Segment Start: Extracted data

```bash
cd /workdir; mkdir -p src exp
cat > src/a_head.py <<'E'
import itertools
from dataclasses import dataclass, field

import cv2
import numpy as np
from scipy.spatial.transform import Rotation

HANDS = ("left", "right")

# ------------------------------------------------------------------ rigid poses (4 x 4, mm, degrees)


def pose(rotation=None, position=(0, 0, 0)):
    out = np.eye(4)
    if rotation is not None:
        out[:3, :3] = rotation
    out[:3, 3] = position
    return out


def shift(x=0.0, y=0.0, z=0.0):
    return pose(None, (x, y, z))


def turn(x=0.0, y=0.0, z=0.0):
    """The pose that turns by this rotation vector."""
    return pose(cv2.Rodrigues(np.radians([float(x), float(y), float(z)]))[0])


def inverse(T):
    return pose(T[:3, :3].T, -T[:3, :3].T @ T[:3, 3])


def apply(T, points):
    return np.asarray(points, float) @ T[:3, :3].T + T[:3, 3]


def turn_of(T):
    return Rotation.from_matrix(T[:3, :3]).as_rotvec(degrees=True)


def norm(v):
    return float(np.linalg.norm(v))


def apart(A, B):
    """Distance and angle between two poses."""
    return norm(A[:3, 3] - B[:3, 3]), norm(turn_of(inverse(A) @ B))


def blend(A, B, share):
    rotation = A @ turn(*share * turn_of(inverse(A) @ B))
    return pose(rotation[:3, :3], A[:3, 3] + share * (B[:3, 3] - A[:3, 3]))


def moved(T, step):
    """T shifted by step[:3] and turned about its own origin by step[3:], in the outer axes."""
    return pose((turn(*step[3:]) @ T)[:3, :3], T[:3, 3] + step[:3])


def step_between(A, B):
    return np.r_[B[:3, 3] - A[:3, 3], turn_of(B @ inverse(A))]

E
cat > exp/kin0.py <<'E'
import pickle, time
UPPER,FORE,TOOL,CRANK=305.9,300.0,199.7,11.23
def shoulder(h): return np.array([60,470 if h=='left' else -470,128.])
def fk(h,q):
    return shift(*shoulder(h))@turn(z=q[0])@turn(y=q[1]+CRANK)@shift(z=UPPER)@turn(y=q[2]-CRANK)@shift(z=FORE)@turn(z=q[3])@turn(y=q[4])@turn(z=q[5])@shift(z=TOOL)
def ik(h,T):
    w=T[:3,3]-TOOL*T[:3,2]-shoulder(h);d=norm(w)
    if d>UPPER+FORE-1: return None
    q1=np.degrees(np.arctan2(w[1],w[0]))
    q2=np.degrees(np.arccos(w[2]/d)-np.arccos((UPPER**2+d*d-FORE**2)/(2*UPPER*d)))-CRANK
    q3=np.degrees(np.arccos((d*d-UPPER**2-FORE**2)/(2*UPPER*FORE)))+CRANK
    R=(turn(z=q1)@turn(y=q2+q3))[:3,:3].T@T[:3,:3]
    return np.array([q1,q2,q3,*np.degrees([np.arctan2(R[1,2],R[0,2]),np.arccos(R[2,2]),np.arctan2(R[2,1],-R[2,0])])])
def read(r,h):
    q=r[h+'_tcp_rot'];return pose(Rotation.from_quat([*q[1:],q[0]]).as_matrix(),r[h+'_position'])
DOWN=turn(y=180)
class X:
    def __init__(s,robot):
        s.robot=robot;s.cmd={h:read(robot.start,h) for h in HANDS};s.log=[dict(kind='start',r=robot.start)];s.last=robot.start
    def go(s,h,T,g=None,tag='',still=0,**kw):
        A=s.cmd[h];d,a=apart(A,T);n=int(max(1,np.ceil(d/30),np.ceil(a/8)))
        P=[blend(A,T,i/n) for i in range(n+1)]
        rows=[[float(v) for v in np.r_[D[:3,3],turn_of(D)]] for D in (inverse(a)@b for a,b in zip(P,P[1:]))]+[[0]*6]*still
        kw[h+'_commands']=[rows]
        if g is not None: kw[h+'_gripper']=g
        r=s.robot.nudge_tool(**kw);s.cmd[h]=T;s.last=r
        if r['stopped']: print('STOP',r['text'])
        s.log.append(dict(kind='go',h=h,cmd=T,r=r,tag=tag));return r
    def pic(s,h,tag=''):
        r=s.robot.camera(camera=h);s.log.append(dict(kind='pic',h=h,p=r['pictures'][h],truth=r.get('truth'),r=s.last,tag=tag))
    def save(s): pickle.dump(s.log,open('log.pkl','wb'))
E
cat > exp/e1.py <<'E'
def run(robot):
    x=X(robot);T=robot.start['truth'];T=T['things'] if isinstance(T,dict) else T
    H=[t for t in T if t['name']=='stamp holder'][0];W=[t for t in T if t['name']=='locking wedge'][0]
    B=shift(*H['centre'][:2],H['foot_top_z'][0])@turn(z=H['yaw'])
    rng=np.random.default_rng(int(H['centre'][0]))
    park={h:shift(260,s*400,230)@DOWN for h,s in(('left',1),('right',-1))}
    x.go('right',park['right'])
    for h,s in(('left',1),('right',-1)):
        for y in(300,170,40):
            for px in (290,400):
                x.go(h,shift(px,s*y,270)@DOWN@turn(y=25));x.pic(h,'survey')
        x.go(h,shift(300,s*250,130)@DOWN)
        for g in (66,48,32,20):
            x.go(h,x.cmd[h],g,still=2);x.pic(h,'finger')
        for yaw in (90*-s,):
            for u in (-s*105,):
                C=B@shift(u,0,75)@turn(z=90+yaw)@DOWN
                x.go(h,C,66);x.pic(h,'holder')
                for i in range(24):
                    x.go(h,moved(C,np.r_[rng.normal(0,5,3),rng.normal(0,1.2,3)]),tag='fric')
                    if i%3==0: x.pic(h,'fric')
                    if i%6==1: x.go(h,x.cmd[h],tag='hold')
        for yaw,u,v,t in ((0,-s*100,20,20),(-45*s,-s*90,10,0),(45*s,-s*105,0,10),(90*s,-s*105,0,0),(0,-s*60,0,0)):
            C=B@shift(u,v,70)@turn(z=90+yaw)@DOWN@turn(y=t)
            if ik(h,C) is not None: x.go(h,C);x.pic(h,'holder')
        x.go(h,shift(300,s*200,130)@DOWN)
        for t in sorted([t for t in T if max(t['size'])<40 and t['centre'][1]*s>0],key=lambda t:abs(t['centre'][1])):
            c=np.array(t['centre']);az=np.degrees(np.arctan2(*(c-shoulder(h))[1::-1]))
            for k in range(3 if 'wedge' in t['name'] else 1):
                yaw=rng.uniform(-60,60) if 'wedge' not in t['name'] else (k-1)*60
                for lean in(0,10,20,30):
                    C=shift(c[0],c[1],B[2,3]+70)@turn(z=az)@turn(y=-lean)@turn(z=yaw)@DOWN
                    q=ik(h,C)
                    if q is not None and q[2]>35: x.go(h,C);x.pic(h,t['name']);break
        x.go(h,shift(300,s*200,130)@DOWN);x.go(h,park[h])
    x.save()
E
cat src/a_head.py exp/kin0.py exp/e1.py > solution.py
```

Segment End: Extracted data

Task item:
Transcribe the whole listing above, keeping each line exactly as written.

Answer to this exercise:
```bash
cd /workdir; mkdir -p src exp
cat > src/a_head.py <<'E'
import itertools
from dataclasses import dataclass, field

import cv2
import numpy as np
from scipy.spatial.transform import Rotation

HANDS = ("left", "right")

# ------------------------------------------------------------------ rigid poses (4 x 4, mm, degrees)


def pose(rotation=None, position=(0, 0, 0)):
    out = np.eye(4)
    if rotation is not None:
        out[:3, :3] = rotation
    out[:3, 3] = position
    return out


def shift(x=0.0, y=0.0, z=0.0):
    return pose(None, (x, y, z))


def turn(x=0.0, y=0.0, z=0.0):
    """The pose that turns by this rotation vector."""
    return pose(cv2.Rodrigues(np.radians([float(x), float(y), float(z)]))[0])


def inverse(T):
    return pose(T[:3, :3].T, -T[:3, :3].T @ T[:3, 3])


def apply(T, points):
    return np.asarray(points, float) @ T[:3, :3].T + T[:3, 3]


def turn_of(T):
    return Rotation.from_matrix(T[:3, :3]).as_rotvec(degrees=True)


def norm(v):
    return float(np.linalg.norm(v))


def apart(A, B):
    """Distance and angle between two poses."""
    return norm(A[:3, 3] - B[:3, 3]), norm(turn_of(inverse(A) @ B))


def blend(A, B, share):
    rotation = A @ turn(*share * turn_of(inverse(A) @ B))
    return pose(rotation[:3, :3], A[:3, 3] + share * (B[:3, 3] - A[:3, 3]))


def moved(T, step):
    """T shifted by step[:3] and turned about its own origin by step[3:], in the outer axes."""
    return pose((turn(*step[3:]) @ T)[:3, :3], T[:3, 3] + step[:3])


def step_between(A, B):
    return np.r_[B[:3, 3] - A[:3, 3], turn_of(B @ inverse(A))]

E
cat > exp/kin0.py <<'E'
import pickle, time
UPPER,FORE,TOOL,CRANK=305.9,300.0,199.7,11.23
def shoulder(h): return np.array([60,470 if h=='left' else -470,128.])
def fk(h,q):
    return shift(*shoulder(h))@turn(z=q[0])@turn(y=q[1]+CRANK)@shift(z=UPPER)@turn(y=q[2]-CRANK)@shift(z=FORE)@turn(z=q[3])@turn(y=q[4])@turn(z=q[5])@shift(z=TOOL)
def ik(h,T):
    w=T[:3,3]-TOOL*T[:3,2]-shoulder(h);d=norm(w)
    if d>UPPER+FORE-1: return None
    q1=np.degrees(np.arctan2(w[1],w[0]))
    q2=np.degrees(np.arccos(w[2]/d)-np.arccos((UPPER**2+d*d-FORE**2)/(2*UPPER*d)))-CRANK
    q3=np.degrees(np.arccos((d*d-UPPER**2-FORE**2)/(2*UPPER*FORE)))+CRANK
    R=(turn(z=q1)@turn(y=q2+q3))[:3,:3].T@T[:3,:3]
    return np.array([q1,q2,q3,*np.degrees([np.arctan2(R[1,2],R[0,2]),np.arccos(R[2,2]),np.arctan2(R[2,1],-R[2,0])])])
def read(r,h):
    q=r[h+'_tcp_rot'];return pose(Rotation.from_quat([*q[1:],q[0]]).as_matrix(),r[h+'_position'])
DOWN=turn(y=180)
class X:
    def __init__(s,robot):
        s.robot=robot;s.cmd={h:read(robot.start,h) for h in HANDS};s.log=[dict(kind='start',r=robot.start)];s.last=robot.start
    def go(s,h,T,g=None,tag='',still=0,**kw):
        A=s.cmd[h];d,a=apart(A,T);n=int(max(1,np.ceil(d/30),np.ceil(a/8)))
        P=[blend(A,T,i/n) for i in range(n+1)]
        rows=[[float(v) for v in np.r_[D[:3,3],turn_of(D)]] for D in (inverse(a)@b for a,b in zip(P,P[1:]))]+[[0]*6]*still
        kw[h+'_commands']=[rows]
        if g is not None: kw[h+'_gripper']=g
        r=s.robot.nudge_tool(**kw);s.cmd[h]=T;s.last=r
        if r['stopped']: print('STOP',r['text'])
        s.log.append(dict(kind='go',h=h,cmd=T,r=r,tag=tag));return r
    def pic(s,h,tag=''):
        r=s.robot.camera(camera=h);s.log.append(dict(kind='pic',h=h,p=r['pictures'][h],truth=r.get('truth'),r=s.last,tag=tag))
    def save(s): pickle.dump(s.log,open('log.pkl','wb'))
E
cat > exp/e1.py <<'E'
def run(robot):
    x=X(robot);T=robot.start['truth'];T=T['things'] if isinstance(T,dict) else T
    H=[t for t in T if t['name']=='stamp holder'][0];W=[t for t in T if t['name']=='locking wedge'][0]
    B=shift(*H['centre'][:2],H['foot_top_z'][0])@turn(z=H['yaw'])
    rng=np.random.default_rng(int(H['centre'][0]))
    park={h:shift(260,s*400,230)@DOWN for h,s in(('left',1),('right',-1))}
    x.go('right',park['right'])
    for h,s in(('left',1),('right',-1)):
        for y in(300,170,40):
            for px in (290,400):
                x.go(h,shift(px,s*y,270)@DOWN@turn(y=25));x.pic(h,'survey')
        x.go(h,shift(300,s*250,130)@DOWN)
        for g in (66,48,32,20):
            x.go(h,x.cmd[h],g,still=2);x.pic(h,'finger')
        for yaw in (90*-s,):
            for u in (-s*105,):
                C=B@shift(u,0,75)@turn(z=90+yaw)@DOWN
                x.go(h,C,66);x.pic(h,'holder')
                for i in range(24):
                    x.go(h,moved(C,np.r_[rng.normal(0,5,3),rng.normal(0,1.2,3)]),tag='fric')
                    if i%3==0: x.pic(h,'fric')
                    if i%6==1: x.go(h,x.cmd[h],tag='hold')
        for yaw,u,v,t in ((0,-s*100,20,20),(-45*s,-s*90,10,0),(45*s,-s*105,0,10),(90*s,-s*105,0,0),(0,-s*60,0,0)):
            C=B@shift(u,v,70)@turn(z=90+yaw)@DOWN@turn(y=t)
            if ik(h,C) is not None: x.go(h,C);x.pic(h,'holder')
        x.go(h,shift(300,s*200,130)@DOWN)
        for t in sorted([t for t in T if max(t['size'])<40 and t['centre'][1]*s>0],key=lambda t:abs(t['centre'][1])):
            c=np.array(t['centre']);az=np.degrees(np.arctan2(*(c-shoulder(h))[1::-1]))
            for k in range(3 if 'wedge' in t['name'] else 1):
                yaw=rng.uniform(-60,60) if 'wedge' not in t['name'] else (k-1)*60
                for lean in(0,10,20,30):
                    C=shift(c[0],c[1],B[2,3]+70)@turn(z=az)@turn(y=-lean)@turn(z=yaw)@DOWN
                    q=ik(h,C)
                    if q is not None and q[2]>35: x.go(h,C);x.pic(h,t['name']);break
        x.go(h,shift(300,s*200,130)@DOWN);x.go(h,park[h])
    x.save()
E
cat src/a_head.py exp/kin0.py exp/e1.py > solution.py
```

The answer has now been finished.